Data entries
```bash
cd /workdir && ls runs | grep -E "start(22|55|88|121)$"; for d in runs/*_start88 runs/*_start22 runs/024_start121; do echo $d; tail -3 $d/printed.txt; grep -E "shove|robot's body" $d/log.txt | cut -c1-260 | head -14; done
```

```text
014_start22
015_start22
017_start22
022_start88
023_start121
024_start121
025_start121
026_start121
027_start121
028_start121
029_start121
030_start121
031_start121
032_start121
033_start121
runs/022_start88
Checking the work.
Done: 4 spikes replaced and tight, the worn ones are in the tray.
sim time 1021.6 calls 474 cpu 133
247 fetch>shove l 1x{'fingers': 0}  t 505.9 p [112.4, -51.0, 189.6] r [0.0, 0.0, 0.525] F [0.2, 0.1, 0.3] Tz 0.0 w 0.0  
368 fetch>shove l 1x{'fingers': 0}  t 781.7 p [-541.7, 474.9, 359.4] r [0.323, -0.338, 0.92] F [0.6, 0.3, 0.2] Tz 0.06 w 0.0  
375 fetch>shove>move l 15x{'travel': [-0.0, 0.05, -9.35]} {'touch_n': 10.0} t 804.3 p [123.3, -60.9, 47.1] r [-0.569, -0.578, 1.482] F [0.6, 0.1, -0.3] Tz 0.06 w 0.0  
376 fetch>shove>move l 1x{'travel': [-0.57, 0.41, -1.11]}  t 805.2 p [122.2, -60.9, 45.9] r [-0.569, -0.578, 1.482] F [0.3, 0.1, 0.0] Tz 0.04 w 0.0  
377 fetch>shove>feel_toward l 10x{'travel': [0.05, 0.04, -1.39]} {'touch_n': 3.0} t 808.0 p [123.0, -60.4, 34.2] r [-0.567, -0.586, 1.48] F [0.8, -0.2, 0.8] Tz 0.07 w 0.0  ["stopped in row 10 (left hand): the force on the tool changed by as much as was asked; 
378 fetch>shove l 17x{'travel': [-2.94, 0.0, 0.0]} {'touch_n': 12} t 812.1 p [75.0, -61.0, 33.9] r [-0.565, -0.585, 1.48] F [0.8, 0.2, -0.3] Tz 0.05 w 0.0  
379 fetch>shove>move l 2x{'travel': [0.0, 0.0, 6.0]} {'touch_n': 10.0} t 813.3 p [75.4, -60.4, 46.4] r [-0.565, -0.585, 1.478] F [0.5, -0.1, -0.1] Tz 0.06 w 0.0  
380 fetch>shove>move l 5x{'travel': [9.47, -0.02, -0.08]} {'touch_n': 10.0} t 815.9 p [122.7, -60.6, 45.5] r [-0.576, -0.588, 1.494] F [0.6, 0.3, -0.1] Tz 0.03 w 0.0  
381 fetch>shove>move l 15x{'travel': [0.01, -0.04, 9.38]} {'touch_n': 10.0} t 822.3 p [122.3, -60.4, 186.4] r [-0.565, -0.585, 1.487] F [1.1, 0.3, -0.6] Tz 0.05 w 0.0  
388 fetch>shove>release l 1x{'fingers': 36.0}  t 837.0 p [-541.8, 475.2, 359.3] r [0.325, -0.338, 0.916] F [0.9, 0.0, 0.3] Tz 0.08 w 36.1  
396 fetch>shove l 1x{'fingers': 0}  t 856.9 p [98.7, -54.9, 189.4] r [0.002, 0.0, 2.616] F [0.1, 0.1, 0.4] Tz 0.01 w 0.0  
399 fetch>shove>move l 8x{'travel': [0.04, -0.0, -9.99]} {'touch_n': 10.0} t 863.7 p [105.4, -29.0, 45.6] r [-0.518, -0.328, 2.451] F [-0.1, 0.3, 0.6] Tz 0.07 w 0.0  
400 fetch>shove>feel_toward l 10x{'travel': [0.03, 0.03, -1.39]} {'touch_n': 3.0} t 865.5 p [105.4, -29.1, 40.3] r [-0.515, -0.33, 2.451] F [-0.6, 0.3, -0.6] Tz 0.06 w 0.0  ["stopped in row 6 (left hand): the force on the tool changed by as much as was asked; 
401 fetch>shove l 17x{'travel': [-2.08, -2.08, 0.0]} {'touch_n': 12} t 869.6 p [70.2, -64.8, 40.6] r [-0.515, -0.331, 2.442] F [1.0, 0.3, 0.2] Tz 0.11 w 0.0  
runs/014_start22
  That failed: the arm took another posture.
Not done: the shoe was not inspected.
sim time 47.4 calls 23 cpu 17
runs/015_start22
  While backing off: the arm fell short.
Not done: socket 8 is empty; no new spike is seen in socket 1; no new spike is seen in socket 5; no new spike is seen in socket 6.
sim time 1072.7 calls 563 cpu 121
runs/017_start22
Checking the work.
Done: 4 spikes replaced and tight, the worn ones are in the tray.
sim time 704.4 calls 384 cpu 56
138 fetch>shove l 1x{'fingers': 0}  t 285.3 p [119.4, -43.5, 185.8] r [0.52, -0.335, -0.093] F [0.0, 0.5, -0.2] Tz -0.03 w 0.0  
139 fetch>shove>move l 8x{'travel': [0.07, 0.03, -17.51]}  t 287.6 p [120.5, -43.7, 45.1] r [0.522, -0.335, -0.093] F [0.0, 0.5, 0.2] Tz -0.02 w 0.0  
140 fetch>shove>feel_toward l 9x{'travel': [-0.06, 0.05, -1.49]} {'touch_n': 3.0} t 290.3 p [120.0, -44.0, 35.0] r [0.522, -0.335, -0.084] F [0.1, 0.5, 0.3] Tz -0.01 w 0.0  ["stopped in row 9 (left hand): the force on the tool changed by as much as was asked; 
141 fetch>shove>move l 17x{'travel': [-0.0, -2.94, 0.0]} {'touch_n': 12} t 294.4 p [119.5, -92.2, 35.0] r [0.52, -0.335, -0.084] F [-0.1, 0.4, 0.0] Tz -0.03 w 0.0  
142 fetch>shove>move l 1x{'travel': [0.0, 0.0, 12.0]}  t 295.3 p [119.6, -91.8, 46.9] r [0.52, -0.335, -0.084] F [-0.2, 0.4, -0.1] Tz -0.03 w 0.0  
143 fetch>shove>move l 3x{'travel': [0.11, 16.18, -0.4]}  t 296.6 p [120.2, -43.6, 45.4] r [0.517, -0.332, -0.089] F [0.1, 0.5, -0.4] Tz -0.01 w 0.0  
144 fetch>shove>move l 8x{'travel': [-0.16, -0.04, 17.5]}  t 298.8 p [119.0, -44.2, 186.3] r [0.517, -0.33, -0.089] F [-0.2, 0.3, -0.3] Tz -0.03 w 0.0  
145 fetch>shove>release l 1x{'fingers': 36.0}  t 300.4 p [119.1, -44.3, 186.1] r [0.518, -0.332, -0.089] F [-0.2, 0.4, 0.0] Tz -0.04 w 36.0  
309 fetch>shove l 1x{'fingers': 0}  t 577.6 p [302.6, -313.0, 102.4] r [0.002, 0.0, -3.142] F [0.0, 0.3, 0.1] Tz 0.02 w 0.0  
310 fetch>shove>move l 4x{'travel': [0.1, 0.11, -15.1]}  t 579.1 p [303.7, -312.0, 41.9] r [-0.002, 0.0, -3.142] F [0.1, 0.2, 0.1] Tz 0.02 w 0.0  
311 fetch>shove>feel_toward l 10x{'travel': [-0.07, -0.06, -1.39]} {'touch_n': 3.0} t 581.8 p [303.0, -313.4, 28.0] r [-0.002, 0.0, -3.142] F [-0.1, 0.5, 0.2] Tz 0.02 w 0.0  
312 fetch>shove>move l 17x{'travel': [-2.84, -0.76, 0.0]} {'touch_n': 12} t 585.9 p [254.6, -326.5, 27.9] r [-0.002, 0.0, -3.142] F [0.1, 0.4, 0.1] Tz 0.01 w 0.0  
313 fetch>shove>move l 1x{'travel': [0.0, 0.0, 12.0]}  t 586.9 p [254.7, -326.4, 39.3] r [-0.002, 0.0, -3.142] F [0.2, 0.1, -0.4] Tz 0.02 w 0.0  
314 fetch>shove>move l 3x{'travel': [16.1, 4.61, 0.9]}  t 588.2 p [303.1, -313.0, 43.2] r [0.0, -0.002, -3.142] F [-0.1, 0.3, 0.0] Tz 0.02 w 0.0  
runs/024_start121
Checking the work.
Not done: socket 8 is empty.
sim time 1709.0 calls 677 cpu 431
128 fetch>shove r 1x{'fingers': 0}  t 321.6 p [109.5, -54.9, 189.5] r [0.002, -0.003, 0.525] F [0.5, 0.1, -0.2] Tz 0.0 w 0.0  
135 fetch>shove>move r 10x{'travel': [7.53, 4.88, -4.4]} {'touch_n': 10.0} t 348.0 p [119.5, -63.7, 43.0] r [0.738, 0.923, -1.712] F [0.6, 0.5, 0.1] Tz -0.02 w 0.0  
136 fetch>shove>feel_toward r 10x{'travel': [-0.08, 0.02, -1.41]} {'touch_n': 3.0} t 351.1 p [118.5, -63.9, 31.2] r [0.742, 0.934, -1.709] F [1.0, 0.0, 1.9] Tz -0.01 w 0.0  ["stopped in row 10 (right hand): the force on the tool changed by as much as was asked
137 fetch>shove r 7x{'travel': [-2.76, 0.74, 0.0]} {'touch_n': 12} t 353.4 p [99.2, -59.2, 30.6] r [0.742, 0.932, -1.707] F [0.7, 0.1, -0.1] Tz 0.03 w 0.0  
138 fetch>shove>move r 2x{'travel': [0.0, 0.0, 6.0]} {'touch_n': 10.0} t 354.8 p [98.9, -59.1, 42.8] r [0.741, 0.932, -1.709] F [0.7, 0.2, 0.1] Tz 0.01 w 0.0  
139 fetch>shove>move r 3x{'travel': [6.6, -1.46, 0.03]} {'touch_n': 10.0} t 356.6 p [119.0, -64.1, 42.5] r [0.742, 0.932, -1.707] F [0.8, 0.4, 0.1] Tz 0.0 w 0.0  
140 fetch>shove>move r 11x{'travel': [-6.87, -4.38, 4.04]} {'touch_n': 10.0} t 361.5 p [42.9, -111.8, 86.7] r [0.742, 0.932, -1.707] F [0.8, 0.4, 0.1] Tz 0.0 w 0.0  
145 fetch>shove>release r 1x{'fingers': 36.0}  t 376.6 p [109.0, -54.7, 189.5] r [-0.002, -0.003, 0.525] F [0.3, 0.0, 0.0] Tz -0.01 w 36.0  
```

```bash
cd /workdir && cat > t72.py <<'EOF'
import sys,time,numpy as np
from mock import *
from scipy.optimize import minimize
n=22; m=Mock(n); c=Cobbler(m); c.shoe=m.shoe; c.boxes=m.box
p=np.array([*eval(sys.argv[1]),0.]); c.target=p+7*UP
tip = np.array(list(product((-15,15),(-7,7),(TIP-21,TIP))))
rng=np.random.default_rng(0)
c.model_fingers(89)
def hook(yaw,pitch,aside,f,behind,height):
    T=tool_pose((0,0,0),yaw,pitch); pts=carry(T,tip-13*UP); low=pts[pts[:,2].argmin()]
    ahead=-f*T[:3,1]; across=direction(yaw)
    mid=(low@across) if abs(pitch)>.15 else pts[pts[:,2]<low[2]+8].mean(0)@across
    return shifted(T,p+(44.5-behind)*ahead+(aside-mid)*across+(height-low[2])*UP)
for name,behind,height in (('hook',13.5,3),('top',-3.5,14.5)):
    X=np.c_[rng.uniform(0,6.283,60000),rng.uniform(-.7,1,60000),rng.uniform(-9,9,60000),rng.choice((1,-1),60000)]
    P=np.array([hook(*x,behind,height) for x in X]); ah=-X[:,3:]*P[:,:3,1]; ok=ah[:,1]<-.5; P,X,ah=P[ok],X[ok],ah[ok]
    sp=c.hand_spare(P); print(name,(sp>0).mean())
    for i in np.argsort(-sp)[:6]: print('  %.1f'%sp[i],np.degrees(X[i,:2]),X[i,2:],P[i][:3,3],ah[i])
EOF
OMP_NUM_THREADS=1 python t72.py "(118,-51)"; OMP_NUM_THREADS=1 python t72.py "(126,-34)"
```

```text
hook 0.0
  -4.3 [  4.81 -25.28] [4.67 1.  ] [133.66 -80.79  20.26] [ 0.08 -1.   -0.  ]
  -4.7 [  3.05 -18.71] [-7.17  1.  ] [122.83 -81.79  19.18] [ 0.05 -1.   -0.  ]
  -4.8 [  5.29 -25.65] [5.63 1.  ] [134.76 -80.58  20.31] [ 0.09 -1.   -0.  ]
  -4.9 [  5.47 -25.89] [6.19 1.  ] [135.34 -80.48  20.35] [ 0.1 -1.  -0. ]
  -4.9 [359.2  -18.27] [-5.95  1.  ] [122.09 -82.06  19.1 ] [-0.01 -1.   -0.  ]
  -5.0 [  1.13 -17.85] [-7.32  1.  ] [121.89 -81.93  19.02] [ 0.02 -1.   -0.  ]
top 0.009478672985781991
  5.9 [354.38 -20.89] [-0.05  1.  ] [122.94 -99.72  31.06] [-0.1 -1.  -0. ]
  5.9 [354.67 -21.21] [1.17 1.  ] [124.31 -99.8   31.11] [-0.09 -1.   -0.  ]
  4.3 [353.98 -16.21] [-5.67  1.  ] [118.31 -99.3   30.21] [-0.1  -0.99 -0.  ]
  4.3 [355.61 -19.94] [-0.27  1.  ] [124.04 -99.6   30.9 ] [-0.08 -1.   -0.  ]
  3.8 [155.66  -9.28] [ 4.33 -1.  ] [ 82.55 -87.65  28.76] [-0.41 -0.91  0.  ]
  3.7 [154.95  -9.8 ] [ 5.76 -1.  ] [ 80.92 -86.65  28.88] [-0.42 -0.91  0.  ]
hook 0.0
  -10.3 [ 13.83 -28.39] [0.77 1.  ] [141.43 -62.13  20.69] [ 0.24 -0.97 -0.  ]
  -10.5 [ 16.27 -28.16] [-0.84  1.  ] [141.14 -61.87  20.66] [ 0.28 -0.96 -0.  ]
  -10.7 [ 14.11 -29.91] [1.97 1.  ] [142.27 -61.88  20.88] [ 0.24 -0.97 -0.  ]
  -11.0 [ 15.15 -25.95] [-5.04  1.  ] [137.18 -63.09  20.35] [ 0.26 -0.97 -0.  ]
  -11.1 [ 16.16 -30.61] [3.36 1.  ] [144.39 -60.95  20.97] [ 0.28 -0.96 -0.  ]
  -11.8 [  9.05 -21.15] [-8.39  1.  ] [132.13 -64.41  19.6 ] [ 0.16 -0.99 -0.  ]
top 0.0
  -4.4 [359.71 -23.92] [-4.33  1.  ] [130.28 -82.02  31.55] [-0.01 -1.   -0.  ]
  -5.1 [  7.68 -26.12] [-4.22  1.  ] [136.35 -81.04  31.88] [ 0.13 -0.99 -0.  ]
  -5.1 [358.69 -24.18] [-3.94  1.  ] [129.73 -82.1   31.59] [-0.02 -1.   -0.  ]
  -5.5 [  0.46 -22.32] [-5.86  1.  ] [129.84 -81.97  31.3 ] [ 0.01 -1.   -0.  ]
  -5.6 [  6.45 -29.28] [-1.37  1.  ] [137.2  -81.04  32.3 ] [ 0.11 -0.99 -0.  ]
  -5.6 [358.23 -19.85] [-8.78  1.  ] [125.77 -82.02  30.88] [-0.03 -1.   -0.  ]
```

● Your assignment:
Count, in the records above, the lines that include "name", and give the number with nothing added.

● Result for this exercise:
2